Uncertainty-Aware Constrained Model-BasedPolicy Optimization


Moritz Zanger



Informationen zur Arbeit

Abschlussarbeitstyp: Master
Betreuer: Mohammd Karam Daaboul
Forschungsgruppe: Angewandte Technisch-Kognitive Systeme
Partner: FZI Forschungszentrum Informatik
Archivierungsnummer: 4568
Abschlussarbeitsstatus: Abgeschlossen
Beginn: 30. März 2020
Abgabe: 01. November 2020

Weitere Informationen

Safety and sample efficiency are among the most urgent challenges faced by current reinforcement learning (RL) algorithms in real world applications. The goal of this thesis is to derive a sample efficient, safe policy search algorithm based on recent developments in model-based reinforcement learning and safety-driven RL algorithms. The combination of model-based methods with safety-driven approaches is motivated by the idea that the agent can safely explore and improve with imagined, model-generated interactions, thus reducing the needed amount of risky real domain interactions.

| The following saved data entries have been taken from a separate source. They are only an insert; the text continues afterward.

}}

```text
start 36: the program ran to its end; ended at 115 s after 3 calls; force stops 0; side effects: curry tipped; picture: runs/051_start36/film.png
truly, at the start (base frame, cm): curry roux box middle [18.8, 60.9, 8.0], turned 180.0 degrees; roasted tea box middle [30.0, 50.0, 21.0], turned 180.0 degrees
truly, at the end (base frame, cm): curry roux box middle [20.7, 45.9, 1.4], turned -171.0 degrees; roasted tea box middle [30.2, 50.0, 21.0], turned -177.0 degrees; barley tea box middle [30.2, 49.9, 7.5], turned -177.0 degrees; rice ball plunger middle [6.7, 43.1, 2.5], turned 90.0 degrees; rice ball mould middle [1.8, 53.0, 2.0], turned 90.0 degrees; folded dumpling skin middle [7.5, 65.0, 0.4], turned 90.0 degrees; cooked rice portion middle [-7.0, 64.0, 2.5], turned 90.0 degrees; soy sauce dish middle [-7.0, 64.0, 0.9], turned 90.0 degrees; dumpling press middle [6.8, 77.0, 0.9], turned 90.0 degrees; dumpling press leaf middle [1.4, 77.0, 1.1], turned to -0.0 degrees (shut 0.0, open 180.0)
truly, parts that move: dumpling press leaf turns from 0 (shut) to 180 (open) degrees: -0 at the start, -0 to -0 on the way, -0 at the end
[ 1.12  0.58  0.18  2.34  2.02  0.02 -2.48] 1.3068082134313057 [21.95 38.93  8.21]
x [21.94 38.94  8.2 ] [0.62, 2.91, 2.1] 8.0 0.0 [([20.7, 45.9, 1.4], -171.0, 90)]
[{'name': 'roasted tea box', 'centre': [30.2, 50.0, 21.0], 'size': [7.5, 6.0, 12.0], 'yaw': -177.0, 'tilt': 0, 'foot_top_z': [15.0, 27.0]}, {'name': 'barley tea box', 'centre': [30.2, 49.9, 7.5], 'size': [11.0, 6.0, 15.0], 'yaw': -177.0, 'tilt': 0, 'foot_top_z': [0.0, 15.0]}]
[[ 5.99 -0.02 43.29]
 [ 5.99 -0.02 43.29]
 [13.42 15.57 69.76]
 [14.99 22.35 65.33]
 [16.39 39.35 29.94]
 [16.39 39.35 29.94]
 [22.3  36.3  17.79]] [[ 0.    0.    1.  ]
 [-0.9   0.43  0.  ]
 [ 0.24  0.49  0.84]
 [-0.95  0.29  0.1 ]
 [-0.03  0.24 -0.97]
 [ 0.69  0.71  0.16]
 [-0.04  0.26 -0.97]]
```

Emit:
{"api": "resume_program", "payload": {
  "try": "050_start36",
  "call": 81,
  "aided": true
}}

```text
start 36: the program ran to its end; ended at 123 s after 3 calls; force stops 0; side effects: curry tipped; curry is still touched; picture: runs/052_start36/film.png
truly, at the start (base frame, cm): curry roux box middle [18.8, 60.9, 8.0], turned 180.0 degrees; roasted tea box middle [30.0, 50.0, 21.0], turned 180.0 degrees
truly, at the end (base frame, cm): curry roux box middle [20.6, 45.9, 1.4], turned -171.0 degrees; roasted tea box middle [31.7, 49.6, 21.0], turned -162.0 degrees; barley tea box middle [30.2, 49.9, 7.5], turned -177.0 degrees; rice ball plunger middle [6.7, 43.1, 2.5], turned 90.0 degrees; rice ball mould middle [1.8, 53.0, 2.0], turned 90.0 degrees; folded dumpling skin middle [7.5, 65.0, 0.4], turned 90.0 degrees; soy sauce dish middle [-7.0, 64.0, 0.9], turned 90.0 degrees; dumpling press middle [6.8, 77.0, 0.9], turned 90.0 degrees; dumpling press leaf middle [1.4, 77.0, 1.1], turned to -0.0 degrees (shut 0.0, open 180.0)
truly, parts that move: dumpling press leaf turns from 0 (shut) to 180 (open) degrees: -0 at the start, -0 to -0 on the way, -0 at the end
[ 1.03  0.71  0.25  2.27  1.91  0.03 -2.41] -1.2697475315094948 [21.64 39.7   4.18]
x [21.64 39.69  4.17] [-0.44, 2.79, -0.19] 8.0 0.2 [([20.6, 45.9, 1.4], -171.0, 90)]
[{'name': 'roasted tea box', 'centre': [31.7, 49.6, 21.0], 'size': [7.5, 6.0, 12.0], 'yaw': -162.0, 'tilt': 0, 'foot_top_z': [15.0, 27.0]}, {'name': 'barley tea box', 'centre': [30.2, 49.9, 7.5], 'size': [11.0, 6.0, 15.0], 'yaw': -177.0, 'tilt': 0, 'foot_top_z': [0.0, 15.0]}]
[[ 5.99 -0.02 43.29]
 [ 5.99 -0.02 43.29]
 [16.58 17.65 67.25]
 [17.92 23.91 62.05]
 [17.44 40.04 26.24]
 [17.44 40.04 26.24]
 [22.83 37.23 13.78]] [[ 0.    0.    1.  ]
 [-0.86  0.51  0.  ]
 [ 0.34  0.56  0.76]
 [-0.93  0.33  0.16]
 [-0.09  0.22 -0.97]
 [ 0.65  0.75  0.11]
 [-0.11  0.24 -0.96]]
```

Furthermore, emphasis should be put on dealing with model inaccuracies, often referred to as model-bias, which may be exploited by a learning agent, thus leading to worse performance and safety concerns.

In particular, the key idea of the proposed approach is to extend the performance boundaries described in Constrained Policy Optimization concerning uncertain state transition probabilities. To maintain the theoretical monotonic improvement guarantees described by Achiam et al., an approach for explicitly quantifying model-related epistemic uncertainty and constraining subsequent model-errors shall be derived.